Figure 8: US federal budget interest expenses[xiii]
Consequence 4: Reshoring Supply Chains
When the pandemic hit and Americans ran out of masks and other PPE, it became clear to everyone that hyper-globalized, just-in-time supply chains had made this country vulnerable. Making things in America, even if they cost a little more, provided security of supply. In other cases, removing the shipping cost of things made an ocean away and instead manufacturing them near their point of consumption made economic sense. Layering in rising geopolitical tensions, especially in the US-China New Cold War and the Russo-Ukrainian conflict, and many corporations are relocating their supply chain to America. The terms “reshoring”, “friendshoring”, and “nearshoring” have skyrocketed in recent corporate earnings calls.
Figure 9: Rise in corporate bosses mentioning reshoring supply chains in earnings calls[xiv]

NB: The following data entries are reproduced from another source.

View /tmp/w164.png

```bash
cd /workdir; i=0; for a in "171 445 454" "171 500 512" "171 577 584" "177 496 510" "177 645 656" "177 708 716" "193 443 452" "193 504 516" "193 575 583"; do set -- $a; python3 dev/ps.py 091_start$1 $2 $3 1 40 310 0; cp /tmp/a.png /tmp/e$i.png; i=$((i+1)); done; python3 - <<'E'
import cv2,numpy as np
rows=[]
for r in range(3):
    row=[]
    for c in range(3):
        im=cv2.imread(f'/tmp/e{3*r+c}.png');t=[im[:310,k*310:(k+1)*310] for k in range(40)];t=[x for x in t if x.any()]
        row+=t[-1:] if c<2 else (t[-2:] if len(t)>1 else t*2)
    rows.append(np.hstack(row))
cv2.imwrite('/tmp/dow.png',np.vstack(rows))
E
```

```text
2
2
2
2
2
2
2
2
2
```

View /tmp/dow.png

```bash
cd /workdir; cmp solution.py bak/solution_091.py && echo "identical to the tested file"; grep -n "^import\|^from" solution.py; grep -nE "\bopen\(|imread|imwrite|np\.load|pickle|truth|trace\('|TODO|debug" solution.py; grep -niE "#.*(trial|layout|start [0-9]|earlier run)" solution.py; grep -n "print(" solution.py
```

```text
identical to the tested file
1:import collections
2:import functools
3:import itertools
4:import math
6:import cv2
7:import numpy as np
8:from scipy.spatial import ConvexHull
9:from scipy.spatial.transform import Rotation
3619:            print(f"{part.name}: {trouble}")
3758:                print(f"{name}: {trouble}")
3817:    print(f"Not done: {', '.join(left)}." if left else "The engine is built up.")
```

Consequence 5: Technological Acceleration
The COVID-19 pandemic catapulted the world forward technologically one decade. The geography of work was reshaped with Zoom meetings. Will work travel ever fully recover? Will offices in city centers ever be viable again? QR codes in lieu of menus are commonplace at restaurants, as is ordering fast food ahead from your smartphone. Even your Boomer parents are embracing ecommerce and ordering curbside from the big box store. The rapid rollout of mRNA vaccines has turbocharged the biotech sector. In many cases, these tech-enabled adaptations are better, faster, and cheaper than the old way of doing things. Better yet, it has recalibrated the population’s expectations about what tech can do. Technological innovation may be the lasting legacy of the COVID-19 pandemic.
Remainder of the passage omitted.